Заглянув за край террасы, вы напрасно кидали бы камни, в надежде услышать дно. Терраса обрывалась в бездну, где кружили бесчисленные стаи светляков. Город рос из глубины колодца, он одновременно походил на висящее в сумраке веретено, или на перевернутую пирамиду. Ручаюсь, ни один придворный зодчий не сумел бы рассчитать столь совершенную формулу абсурда. Кир Исайя был прав – ради подобной красоты порой не жаль испытать страдания. Город светился оттенками лилового, он вращался, неторопливо, величественно, являя нашим изумленным взорам чудесные лестницы, портики, беседки, кованые решетки, колонны и арки. Где-то внутри невиданных строений разливался свет, гораздо более яркий, чем нежное мерцание летучих жуков. Словно подчиняясь холодному пламени, на изогнутых площадях города вытягивались и приседали сотни пятнистых мраморных статуй. Они столь прихотливо меняли свой облик, что мы не могли угадать, люди или демоны запечатлены в благородном камне. Завывали невидимые трубы, под козырьками портиков мелькали тени, но ни один живой обитатель не показывался. Зато показались мосты, горбатые, идеальные, точно формулы геометра, узкие мосты парили и кружились вместе с чудовищным сплетением улиц, манили в глубины скрытых жилищ, но ни один из них не достигал террас, висящих над пропастью. Ближайшие ступени, покрытые богатым ковром, проплыли в пустоте, ничем не удерживаемые, в стадии от наших уставших ног, словно дразнили нас, изможденных, задыхающихся, сырых от пыли.
– Смотрите, там, кажется, лодка, – протянул руку евнух. – Эгемон, я присяду, мне нечем дышать…
Мне тоже хотелось сесть, а еще лучше – лечь. Даже мне, самому молодому, приходилось втягивать ледяной воздух ртом, подобно выброшенной на берег кефали. Здесь дурно пахло, холод проникал под кожу подобно мерзким болотным пиявкам. Очень скоро мы убедились, что от мороза не спасает ни одежда, ни вынужденная гимнастика. Однако обратный путь давно зарос чужими слезами.
– Здесь кто-то есть, – кир Лев тревожно оглядывался.

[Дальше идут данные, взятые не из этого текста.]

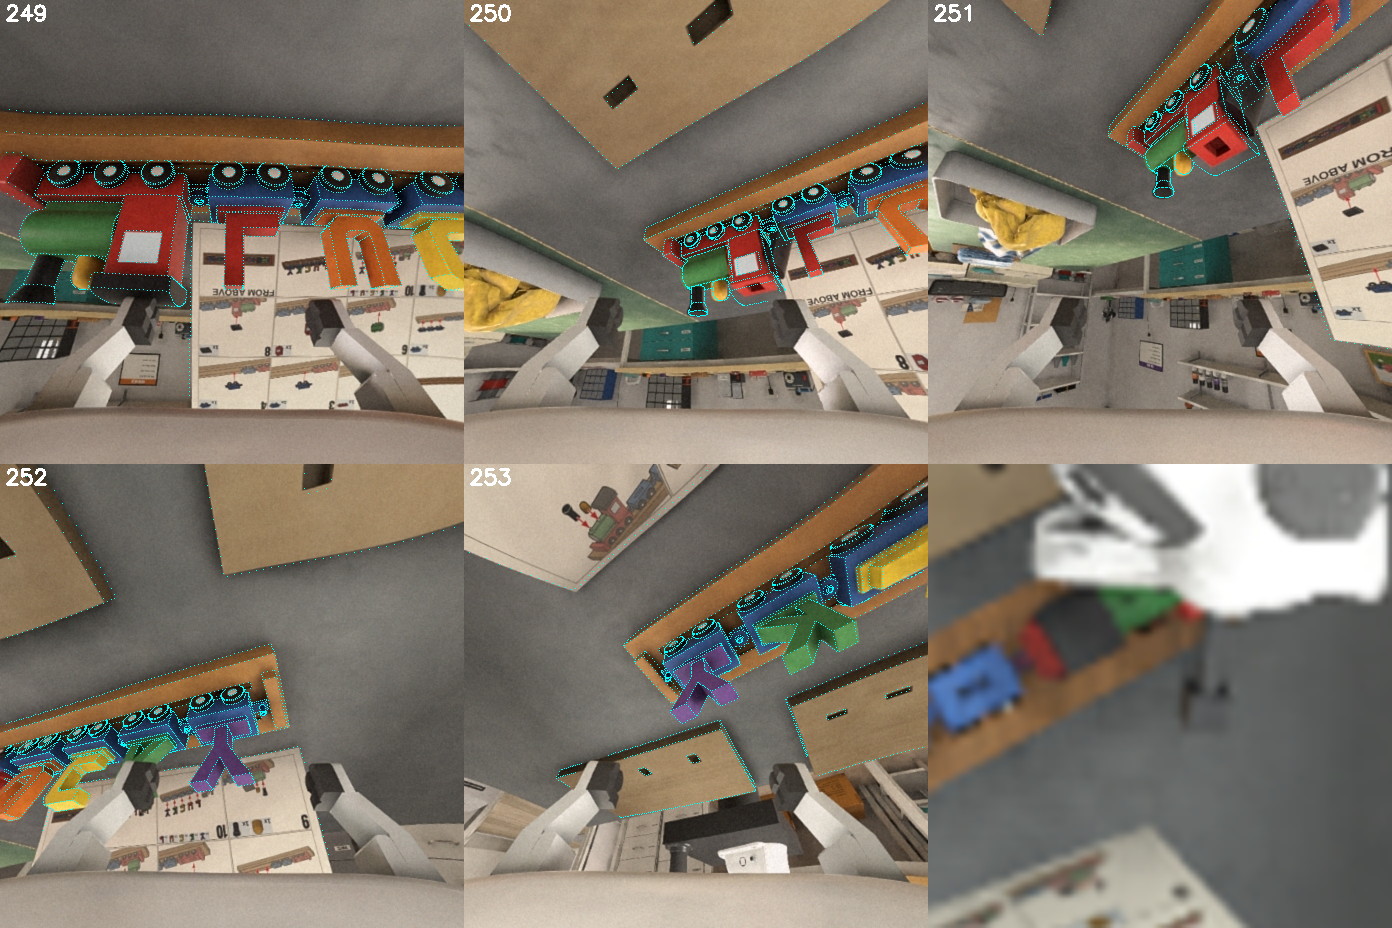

– Вон они, гадкие твари, они нас боятся, – книжник брезгливо косился на волосатых многоножек. Те снова повылезали из нор и взбирались на колючие кусты.
– Нет, я думаю, эти мелкие даже не ядовиты, за нами следит кто-то другой, – Лев достал кинжал, я последовал его примеру. Мой дядя уважал любого врага, и потому выжил там, где насмешники сложили головы. – Те, кого следует опасаться, ползут к нам с двух сторон, но я их не вижу.
Там, где остыли наши следы, из песка с тихим шелестом выбирались деревья, точно подтягивали себя на голых ветках. Пузырчатая тварь, похожая на гигантского раздувшегося слепня, сложила крылья и камнем упала вниз. Придавила какое-то мелкое существо под кустом, воткнула в него сразу четыре лапы и принялась шумно жрать.
– Проклятье! – Кир Дрэкул присел на колено, приложил ладонь к бурому крошеву. – Мы должны были попасть сразу во дворец…
– Кого ты чуешь, кир Дрэкул?
– Если это то, что я думаю, нам лучше вернуться на поверхность врат! Остановить нагов обычным оружием невозможно…
– Нагов? – встрепенулся книжник. – Ты говоришь о мудрых ламиях?
– Мудрость? Однажды мой покойный брат Мирча по просьбе критского тирана выжег целый выводок, – скривился Дрэкул. – Гады душили деревенских детей, пока тех не осталось вовсе. В чем тут мудрость, кир Исайя?
Я дышал, как роженица, я почти привык к здешнему воздуху. Чтобы не сгинуть от удушья, следовало как можно меньше двигаться, и меньше говорить. Но как тогда драться, если даже три шага делали из меня старика? Теперь я тоже заметил вытянутые ладьи, одна спускалась к нам из сиреневой выси, ее днище отливало перламутром. Две лодки бесшумно всплывали снизу, на корме каждой высились фигуры, закутанные, точно жены бедуинов. Магия воздуха доступна многим сильным колдунам, и мой наставник Дрэкул мог недолго летать, обернувшись нетопырем, но впервые я встречал в свободном парении то, что летать никак не должно.